We are doctors, not business men.
It was nauseating to watch the board members at my last practice try to act like some super businessmen. They would throw around the jargon. They would keep people uninformed so only they knew what was happening so as to keep power. They would use language people could not understand so people felt like they were dumb and the “business men” were smart. And they still got worked. Total fools.
I don’t understand why people behave this way. I was in a practice of 30 people, few of which were actual business owners in their past careers and all of which were either very bright or at least not stupid. Did we make decisions as a group and get input from people that were smart and had experience? No. The little board huddled at dumb restaurants and tried to play business man.
These practices are totally outgunned by PE.

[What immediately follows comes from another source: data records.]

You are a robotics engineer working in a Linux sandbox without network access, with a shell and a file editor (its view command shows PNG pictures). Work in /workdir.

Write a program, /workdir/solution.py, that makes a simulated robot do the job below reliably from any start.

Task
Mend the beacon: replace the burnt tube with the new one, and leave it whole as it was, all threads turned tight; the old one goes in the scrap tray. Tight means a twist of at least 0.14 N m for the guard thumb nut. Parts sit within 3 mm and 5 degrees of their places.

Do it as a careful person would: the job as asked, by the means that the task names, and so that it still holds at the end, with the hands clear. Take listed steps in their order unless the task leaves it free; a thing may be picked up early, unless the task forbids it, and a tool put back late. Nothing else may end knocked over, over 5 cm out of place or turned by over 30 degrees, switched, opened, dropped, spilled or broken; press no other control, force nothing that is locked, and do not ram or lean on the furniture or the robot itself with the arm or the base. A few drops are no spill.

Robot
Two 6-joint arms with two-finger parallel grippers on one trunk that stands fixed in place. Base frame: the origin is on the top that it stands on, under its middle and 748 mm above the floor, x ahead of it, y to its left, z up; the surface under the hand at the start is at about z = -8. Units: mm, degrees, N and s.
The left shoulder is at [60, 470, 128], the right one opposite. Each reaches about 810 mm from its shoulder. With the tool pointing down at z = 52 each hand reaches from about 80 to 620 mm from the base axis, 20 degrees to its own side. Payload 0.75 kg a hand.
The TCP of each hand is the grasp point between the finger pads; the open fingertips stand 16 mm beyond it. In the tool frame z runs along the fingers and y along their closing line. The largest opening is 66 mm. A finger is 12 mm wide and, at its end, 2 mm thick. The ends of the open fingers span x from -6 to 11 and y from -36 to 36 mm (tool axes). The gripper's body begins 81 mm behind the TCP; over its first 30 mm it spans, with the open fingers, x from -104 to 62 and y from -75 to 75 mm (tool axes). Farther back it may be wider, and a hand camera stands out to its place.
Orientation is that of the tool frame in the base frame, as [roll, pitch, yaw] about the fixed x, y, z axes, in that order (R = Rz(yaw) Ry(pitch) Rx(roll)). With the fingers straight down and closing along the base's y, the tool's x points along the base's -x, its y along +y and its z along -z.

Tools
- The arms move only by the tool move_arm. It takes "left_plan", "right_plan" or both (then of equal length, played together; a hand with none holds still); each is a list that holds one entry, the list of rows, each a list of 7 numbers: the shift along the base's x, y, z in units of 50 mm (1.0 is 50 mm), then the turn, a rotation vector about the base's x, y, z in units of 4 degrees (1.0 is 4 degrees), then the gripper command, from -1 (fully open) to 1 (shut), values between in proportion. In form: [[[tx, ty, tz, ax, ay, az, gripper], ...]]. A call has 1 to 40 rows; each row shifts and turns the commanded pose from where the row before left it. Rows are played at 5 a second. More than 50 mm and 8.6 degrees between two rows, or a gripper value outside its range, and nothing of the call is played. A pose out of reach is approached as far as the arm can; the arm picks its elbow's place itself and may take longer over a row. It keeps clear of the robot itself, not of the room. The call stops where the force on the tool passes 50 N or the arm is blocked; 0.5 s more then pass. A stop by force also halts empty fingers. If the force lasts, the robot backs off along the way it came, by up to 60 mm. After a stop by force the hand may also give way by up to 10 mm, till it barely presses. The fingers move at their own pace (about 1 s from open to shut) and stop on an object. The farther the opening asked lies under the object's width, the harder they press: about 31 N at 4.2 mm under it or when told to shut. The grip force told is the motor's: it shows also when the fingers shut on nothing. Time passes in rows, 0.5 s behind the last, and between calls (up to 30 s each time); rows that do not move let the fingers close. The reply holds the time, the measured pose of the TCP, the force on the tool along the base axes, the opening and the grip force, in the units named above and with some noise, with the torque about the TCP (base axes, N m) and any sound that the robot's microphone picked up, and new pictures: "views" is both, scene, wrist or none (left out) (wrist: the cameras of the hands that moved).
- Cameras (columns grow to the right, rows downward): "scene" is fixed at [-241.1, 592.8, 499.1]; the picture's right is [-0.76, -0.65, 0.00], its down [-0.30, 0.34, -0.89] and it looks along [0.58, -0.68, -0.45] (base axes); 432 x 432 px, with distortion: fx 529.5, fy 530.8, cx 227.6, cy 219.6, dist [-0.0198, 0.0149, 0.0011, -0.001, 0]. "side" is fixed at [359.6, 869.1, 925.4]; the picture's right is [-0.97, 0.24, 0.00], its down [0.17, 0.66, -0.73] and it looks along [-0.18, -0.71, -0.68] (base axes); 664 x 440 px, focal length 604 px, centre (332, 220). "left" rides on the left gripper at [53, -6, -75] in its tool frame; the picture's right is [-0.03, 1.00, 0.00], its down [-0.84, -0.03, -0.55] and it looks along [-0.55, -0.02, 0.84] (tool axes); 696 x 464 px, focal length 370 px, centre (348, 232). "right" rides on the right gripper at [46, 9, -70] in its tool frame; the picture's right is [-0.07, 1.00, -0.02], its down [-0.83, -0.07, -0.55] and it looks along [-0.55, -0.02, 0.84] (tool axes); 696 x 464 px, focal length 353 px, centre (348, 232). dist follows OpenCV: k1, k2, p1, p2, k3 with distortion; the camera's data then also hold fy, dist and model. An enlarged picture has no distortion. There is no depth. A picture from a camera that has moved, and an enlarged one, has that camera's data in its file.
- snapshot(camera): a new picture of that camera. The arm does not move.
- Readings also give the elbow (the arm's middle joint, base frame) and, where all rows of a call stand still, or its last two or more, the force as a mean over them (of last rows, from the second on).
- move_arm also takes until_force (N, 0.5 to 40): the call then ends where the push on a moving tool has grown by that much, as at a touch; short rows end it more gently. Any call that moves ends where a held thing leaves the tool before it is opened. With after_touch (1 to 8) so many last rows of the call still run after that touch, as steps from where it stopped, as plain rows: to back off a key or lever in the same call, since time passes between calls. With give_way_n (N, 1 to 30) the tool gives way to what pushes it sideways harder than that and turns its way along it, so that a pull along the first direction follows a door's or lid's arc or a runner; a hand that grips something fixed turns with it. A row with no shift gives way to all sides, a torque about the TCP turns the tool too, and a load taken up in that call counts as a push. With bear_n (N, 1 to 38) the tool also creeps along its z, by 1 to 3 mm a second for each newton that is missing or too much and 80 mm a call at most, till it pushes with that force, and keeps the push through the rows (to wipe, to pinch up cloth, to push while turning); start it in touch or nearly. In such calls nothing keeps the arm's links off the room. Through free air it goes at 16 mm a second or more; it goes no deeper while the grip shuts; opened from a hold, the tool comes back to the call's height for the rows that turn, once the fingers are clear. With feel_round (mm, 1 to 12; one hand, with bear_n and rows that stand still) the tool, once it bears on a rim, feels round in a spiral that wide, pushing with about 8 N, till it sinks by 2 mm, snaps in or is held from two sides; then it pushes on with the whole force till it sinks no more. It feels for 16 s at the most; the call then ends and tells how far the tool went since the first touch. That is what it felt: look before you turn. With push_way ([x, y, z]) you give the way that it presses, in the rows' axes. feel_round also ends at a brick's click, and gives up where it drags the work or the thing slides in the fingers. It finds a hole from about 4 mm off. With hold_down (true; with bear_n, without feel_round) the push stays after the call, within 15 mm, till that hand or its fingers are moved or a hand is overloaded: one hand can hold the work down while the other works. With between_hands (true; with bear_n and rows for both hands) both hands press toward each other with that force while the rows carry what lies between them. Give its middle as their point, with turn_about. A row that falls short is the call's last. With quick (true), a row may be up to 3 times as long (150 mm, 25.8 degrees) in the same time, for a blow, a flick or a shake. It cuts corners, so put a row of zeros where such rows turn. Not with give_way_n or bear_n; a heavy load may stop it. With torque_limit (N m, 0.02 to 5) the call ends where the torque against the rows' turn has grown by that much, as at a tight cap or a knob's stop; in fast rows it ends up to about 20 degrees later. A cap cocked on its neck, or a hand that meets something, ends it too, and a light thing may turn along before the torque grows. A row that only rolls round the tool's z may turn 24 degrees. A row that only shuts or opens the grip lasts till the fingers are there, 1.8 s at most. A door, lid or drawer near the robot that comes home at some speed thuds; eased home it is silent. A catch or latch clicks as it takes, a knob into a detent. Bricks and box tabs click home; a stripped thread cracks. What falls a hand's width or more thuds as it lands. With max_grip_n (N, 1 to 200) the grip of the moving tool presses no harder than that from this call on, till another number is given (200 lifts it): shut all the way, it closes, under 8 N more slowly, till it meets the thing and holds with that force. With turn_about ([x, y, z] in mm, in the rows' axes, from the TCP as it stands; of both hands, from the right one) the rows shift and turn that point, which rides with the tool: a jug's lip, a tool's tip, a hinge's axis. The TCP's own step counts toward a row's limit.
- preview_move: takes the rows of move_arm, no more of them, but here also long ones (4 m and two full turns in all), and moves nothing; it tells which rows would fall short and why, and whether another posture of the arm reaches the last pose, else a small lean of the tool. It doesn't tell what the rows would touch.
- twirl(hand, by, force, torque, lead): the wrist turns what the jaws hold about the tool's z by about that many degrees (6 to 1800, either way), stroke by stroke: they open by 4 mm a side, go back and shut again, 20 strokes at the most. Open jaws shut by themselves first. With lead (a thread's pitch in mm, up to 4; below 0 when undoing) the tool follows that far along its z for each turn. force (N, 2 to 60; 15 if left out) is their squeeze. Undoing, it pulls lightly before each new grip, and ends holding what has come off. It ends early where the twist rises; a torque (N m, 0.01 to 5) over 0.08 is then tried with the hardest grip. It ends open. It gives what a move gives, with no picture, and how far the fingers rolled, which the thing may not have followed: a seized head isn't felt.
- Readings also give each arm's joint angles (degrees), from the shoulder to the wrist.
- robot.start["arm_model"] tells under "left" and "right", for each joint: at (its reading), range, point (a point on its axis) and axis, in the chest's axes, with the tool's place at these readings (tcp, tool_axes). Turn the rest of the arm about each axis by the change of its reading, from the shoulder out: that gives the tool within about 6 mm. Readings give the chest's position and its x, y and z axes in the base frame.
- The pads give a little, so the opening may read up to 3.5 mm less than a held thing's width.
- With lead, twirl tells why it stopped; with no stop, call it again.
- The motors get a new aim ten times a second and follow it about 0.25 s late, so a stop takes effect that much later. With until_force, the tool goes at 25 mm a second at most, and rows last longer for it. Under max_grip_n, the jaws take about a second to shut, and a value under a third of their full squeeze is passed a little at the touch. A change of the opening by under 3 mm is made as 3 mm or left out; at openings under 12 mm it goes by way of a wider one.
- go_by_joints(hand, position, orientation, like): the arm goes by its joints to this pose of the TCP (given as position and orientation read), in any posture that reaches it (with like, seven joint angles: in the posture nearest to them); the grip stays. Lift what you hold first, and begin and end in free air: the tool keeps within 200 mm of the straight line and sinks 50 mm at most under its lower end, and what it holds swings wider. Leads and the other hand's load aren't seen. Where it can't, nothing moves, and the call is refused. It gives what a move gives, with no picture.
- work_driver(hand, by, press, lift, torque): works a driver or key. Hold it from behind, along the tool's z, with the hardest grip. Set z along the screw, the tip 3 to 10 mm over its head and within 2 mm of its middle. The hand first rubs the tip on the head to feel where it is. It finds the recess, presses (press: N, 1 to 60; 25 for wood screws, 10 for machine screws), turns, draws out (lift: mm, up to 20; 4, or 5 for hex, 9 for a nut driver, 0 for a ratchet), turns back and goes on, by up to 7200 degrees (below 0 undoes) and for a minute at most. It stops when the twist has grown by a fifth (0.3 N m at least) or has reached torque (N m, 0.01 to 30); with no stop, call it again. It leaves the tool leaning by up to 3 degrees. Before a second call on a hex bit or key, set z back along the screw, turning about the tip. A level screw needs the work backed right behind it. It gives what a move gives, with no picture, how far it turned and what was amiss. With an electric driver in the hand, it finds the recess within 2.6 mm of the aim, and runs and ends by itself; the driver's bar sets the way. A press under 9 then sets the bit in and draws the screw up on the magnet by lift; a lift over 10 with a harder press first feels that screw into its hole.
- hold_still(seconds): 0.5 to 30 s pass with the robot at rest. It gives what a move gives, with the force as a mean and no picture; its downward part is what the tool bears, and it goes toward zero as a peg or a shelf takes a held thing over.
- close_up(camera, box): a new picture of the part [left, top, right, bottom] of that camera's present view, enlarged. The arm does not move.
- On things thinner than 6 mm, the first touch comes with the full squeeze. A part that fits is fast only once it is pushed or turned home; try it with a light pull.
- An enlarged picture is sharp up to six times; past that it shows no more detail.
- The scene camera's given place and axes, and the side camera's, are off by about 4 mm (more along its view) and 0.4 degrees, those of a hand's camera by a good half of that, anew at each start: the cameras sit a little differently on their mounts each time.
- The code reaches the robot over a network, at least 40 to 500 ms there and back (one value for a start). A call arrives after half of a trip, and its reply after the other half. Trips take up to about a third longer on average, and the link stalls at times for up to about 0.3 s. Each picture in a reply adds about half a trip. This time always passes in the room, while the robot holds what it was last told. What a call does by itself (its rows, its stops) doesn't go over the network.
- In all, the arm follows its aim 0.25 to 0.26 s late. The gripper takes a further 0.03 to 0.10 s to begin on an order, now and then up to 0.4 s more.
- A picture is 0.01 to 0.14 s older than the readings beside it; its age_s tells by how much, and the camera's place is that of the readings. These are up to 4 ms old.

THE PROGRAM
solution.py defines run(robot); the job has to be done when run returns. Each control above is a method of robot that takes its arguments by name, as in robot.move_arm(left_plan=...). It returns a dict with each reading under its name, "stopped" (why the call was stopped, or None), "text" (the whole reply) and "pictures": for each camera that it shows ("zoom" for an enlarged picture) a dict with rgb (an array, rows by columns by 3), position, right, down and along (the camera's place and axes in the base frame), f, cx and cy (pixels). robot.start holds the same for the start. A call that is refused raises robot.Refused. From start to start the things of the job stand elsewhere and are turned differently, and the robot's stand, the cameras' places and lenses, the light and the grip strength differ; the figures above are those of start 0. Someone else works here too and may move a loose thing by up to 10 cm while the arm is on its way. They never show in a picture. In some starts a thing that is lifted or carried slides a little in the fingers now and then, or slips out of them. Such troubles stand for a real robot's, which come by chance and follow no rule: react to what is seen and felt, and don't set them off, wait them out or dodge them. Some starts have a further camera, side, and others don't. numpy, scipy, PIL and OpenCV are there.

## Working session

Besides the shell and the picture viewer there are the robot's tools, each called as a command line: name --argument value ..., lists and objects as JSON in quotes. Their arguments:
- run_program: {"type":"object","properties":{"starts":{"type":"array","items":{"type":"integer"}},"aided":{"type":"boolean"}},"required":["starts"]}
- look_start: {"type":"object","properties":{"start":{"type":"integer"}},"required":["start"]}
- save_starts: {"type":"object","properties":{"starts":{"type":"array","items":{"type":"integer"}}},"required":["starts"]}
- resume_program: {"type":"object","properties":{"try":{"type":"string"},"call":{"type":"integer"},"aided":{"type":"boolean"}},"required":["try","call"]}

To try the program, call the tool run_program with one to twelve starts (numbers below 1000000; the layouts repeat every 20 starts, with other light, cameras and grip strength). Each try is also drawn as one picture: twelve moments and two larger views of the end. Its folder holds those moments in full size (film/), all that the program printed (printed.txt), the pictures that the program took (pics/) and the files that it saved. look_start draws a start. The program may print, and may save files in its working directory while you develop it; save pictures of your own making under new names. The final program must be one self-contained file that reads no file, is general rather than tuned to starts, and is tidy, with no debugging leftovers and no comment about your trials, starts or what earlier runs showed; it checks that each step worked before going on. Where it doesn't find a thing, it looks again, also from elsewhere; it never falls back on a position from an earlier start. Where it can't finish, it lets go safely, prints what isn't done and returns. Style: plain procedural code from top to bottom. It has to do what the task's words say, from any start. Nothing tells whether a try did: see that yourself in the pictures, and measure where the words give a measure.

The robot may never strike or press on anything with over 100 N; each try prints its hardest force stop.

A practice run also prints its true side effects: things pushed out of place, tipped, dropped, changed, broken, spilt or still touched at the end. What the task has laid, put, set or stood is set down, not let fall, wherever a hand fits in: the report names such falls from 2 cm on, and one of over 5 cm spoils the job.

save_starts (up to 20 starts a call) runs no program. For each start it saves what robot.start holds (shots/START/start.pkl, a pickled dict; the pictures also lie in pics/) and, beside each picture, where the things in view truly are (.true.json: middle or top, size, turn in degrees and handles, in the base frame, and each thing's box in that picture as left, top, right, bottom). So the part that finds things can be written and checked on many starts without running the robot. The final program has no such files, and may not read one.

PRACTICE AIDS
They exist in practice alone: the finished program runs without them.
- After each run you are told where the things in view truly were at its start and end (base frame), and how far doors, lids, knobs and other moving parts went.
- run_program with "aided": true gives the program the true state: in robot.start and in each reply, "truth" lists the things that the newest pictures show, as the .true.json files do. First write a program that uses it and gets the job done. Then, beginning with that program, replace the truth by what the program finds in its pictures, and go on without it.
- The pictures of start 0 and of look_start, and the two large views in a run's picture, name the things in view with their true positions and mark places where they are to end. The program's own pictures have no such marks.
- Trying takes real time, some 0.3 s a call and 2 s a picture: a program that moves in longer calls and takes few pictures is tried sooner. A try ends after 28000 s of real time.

My lame joke when describing the qualifications of the board members at my previous practice was: Have some respect, they’ve seen ll 3 of the Godfather movies. -
Right outgunned in a negotiation but PE does not know our business better than we do. We can grow a great business with tremendous cash flow on our own. However, it will never be a company that will have some form of liquidity event. We can become rich. We cannot become super rich because of this fact. Have to stop that fantasy.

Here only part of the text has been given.